Tijdens de open momenten worden de speeltafels ingenomen door de allochtonen en krijgen de anderen weinig gelegenheid om te poolen of de wi-fi installatie te gebruiken. Als een groep samen zit in de wachtzaal voor bezoek of griffie wordt de rust vooral verstoord door onze Noord-Afrikaanse “broeders” en overstemmen zij elke communicatie met hun Arabisch gebrabbel. Men waant zich op die momenten in de “souks” van Marrakech of Casablanca. Op die momenten voel je jezelf als Belg verloren en een minderheidsgroep zonder rechten. Ook de eerder brutale wijze waarop deze allochtone en vooral Noord-Afrikaanse zendelingen met de cipiers omgaan, getuigt vaak van een gebrek aan beleefdheid, een gebrek aan respect voor onze cultuur, een gebrek aan respect voor hun omgeving. Hetzelfde maak je mee tijdens de open momenten en vrees je het moment dat diezelfde allochtonen je aanspreken met “vriend of “broeder”. Als zij die termen gebruiken tegen de “autochtone” gedetineerden weet je dat ze iets nodig hebben. Dat zijn de momenten dat ze zonder krediet zitten om naar huis te bellen of dat ze zonder tabak zitten en van jou wat tabak en blaadjes willen lenen. Ondertussen maken ze de inventaris op van je cel, dan weten ze wat ze nog kunnen lenen. De term “lenen” heeft voor hen een heel andere betekenis dan datgene wat in het groene boekje van de Nederlandse taal staat. Voor de allochtonen staat lenen gelijk aan “gegeven is gegeven” en eens ze hun buit binnen hebben, ben je de titel van vriend of broer onmiddellijk kwijt.

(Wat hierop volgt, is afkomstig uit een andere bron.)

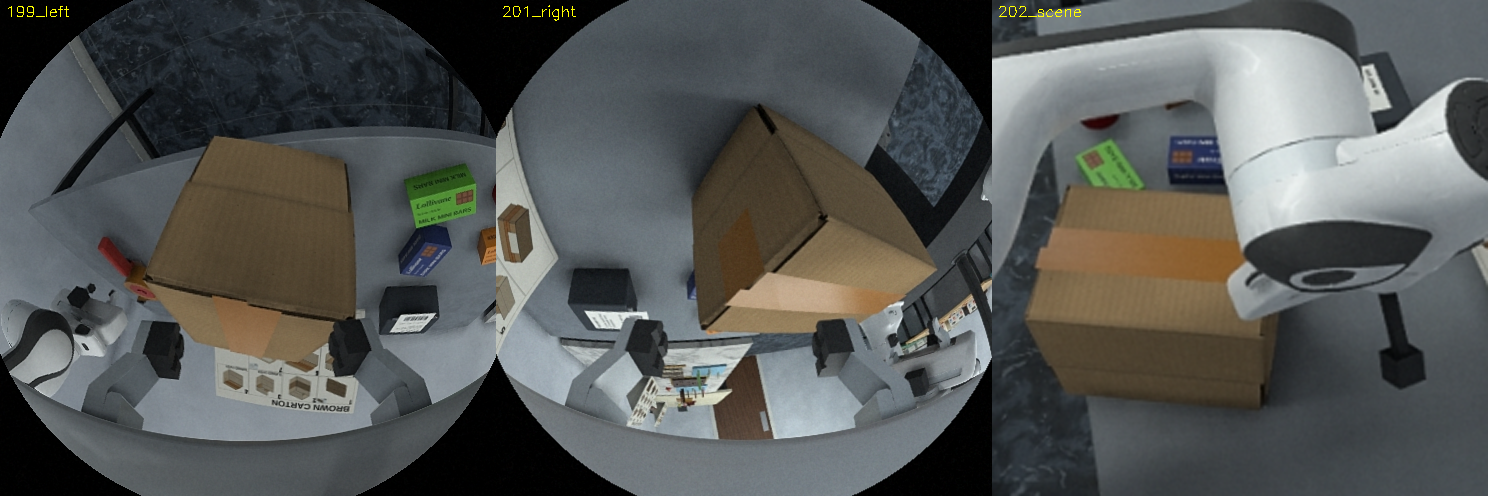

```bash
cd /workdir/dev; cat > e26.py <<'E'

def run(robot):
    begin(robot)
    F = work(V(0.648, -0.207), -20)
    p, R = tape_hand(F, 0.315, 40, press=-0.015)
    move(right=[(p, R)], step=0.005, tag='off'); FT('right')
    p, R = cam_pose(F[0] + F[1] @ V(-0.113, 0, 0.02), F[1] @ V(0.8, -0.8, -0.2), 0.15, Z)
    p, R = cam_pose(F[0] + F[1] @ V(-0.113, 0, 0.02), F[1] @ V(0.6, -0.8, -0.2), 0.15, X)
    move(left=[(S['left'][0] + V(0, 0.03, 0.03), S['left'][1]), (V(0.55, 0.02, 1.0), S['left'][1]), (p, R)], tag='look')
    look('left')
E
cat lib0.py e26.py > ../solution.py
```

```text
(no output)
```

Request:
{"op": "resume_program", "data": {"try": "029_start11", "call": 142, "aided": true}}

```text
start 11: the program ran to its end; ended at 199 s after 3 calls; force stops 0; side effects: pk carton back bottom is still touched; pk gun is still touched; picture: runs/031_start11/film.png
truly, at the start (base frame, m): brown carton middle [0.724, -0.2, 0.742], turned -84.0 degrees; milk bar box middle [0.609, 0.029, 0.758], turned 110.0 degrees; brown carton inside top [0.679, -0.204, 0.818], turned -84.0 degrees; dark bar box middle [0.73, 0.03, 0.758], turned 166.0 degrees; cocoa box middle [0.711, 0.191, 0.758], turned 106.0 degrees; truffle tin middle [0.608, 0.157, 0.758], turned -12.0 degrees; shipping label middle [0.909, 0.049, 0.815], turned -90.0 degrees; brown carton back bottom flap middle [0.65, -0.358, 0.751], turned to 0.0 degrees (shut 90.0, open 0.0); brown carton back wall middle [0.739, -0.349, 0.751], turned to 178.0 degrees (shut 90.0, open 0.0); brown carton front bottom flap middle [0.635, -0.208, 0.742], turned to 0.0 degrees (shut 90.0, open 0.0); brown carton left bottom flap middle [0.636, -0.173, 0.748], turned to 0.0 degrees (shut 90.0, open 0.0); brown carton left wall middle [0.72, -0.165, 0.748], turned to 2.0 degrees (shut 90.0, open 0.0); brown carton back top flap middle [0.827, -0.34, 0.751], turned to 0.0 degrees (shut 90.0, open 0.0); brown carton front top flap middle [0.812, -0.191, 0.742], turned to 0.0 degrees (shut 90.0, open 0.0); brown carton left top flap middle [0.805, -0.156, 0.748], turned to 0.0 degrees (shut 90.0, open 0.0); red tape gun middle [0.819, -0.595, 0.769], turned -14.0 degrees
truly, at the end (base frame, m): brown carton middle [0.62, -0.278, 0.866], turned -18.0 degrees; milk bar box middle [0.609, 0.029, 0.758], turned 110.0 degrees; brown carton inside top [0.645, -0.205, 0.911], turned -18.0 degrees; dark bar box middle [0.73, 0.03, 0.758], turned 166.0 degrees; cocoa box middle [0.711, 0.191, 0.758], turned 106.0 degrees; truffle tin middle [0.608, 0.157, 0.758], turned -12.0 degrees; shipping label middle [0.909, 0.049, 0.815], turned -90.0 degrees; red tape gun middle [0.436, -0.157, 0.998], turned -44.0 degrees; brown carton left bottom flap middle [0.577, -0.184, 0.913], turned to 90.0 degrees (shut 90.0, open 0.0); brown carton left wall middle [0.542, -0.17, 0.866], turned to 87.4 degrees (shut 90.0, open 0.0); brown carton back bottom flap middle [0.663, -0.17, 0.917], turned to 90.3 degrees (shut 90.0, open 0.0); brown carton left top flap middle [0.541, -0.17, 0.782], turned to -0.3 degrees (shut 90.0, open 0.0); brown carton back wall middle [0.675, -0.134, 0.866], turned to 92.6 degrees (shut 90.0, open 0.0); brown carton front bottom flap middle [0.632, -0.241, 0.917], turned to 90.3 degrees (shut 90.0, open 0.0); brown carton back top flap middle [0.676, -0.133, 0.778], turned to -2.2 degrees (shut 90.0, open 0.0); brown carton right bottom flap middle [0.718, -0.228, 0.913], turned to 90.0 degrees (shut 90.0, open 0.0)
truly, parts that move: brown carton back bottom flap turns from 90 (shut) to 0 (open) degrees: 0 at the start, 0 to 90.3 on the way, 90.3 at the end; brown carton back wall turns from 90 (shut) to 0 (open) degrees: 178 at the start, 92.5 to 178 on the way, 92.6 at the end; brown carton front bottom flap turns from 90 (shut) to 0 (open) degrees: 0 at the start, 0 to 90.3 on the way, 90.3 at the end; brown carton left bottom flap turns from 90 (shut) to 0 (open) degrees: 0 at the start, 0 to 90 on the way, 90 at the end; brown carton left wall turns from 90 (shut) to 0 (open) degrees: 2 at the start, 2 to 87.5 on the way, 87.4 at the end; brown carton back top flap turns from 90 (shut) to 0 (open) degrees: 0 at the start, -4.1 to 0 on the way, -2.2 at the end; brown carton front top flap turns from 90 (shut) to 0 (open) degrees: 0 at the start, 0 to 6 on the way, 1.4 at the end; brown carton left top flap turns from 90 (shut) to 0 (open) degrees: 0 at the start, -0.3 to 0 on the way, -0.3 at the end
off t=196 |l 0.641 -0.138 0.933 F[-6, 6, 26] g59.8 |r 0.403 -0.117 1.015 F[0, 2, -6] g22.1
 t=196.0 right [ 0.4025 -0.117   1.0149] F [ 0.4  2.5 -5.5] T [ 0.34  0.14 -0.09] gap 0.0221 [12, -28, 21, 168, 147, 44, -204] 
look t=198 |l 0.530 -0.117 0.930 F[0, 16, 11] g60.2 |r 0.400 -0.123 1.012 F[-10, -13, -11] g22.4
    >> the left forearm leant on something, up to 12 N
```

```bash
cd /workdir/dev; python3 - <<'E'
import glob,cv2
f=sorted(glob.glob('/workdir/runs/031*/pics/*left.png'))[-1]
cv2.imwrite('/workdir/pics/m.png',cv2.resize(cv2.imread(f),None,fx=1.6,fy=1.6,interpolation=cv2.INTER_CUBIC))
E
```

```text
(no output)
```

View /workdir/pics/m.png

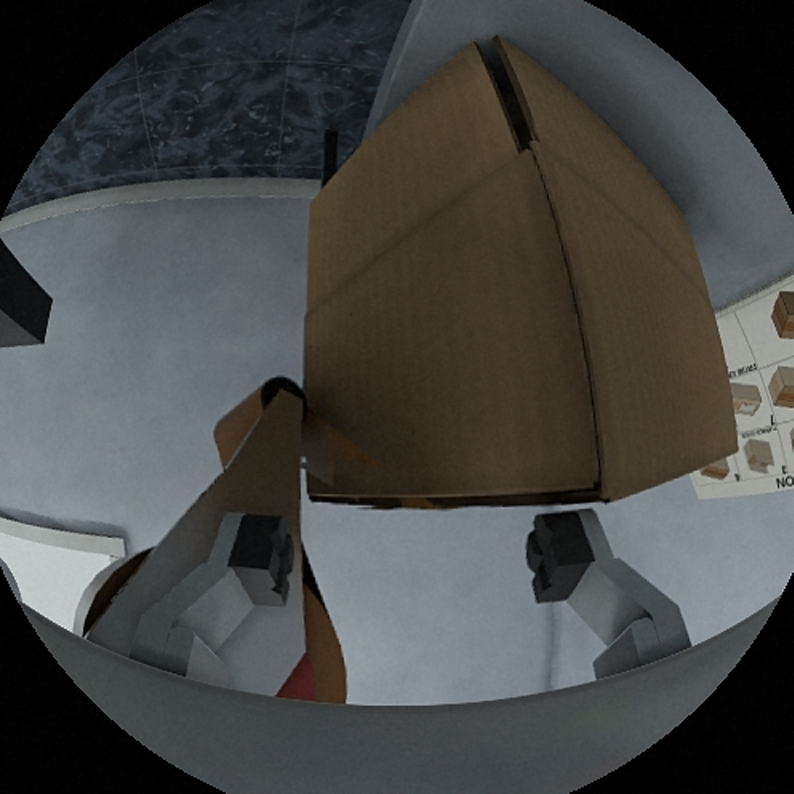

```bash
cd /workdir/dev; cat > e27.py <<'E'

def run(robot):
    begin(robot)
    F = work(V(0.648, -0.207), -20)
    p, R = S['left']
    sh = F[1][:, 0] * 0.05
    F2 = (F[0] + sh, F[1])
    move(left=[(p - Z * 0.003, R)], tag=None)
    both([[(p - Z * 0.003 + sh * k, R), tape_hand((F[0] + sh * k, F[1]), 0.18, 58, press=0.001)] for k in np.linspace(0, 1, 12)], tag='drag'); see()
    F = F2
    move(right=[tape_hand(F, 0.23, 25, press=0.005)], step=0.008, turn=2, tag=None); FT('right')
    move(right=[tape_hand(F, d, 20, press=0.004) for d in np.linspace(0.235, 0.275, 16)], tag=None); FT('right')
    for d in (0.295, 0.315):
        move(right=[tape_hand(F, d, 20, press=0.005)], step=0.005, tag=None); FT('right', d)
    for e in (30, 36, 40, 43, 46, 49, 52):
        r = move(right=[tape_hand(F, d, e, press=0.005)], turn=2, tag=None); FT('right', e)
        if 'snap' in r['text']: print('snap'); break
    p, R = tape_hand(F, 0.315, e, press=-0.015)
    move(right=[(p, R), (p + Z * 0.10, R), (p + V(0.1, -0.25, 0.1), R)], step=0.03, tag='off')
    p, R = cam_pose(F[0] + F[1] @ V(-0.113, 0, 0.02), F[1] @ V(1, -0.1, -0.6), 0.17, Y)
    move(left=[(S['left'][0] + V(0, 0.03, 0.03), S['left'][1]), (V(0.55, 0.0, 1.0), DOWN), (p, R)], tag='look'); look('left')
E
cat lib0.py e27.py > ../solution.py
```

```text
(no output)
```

Het lijkt er vaak op dat het allochtone deel van de gevangenisbevolking meer rechten heeft dan de autochtonen. Als een allochtoon in korte broek naar het sportterrein loopt, krijgt hij in de meeste gevallen geen bemerkingen. Durft een autochtoon in een korte broek tot net boven de knie naar het sportveld gaan, wordt hij verplicht een lange broek te dragen. Zo gebeurt het ook dat bepaalde personen hun “djellabah”, het Marokkaanse slaapkleed, dragen tijdens de “vrije momenten”, zelfs met kap. Als we dan als autochtoon vragen waarom hij of zij wel hun djellabah mogen dragen, wordt ons gezegd dat we ons moeten aanpassen aan de multiculturele samenleving. Wij, die de meeste aanpassingen al verdragen, zoals het ver-islamiseerd voedsel en de Arabische muziek, moeten ons nogmaals aanpassen, omdat we mogelijk racistisch zouden kunnen overkomen.
Het lijkt er ook op dat deze Noord Afrikaanse Belgen vaker aan hun dossier kunnen werken bij de PSD of sneller een afspraak krijgen. Soms hebben we de indruk dat we een beroep zouden moeten doen op de vzw Gelijke kansenbeleid of een vzw die zich bezig houdt met de rechten van de minderheidsgroepen, om als echte autochtoon dezelfde rechten te krijgen binnen een Belgische gevangenis als de allochtone gedetineerden. Ook wij, autochtone gedetineerden, hebben recht op werk binnen de gevangenis. Ook wij hebben recht op respect voor onze Belgische cultuur en cultuurbeleving. Ook wij hebben recht op dezelfde faciliteiten, dezelfde toegangsmogelijkheden als onze “gekleurde” inmates. Er wordt vaak verkondigt dat zij die de meeste last of problemen maken, het snelst “bediend” zullen worden. Wij vragen beleefd om minder gediscrimineerd te worden in ons eigen land, onze cultuurbeleving.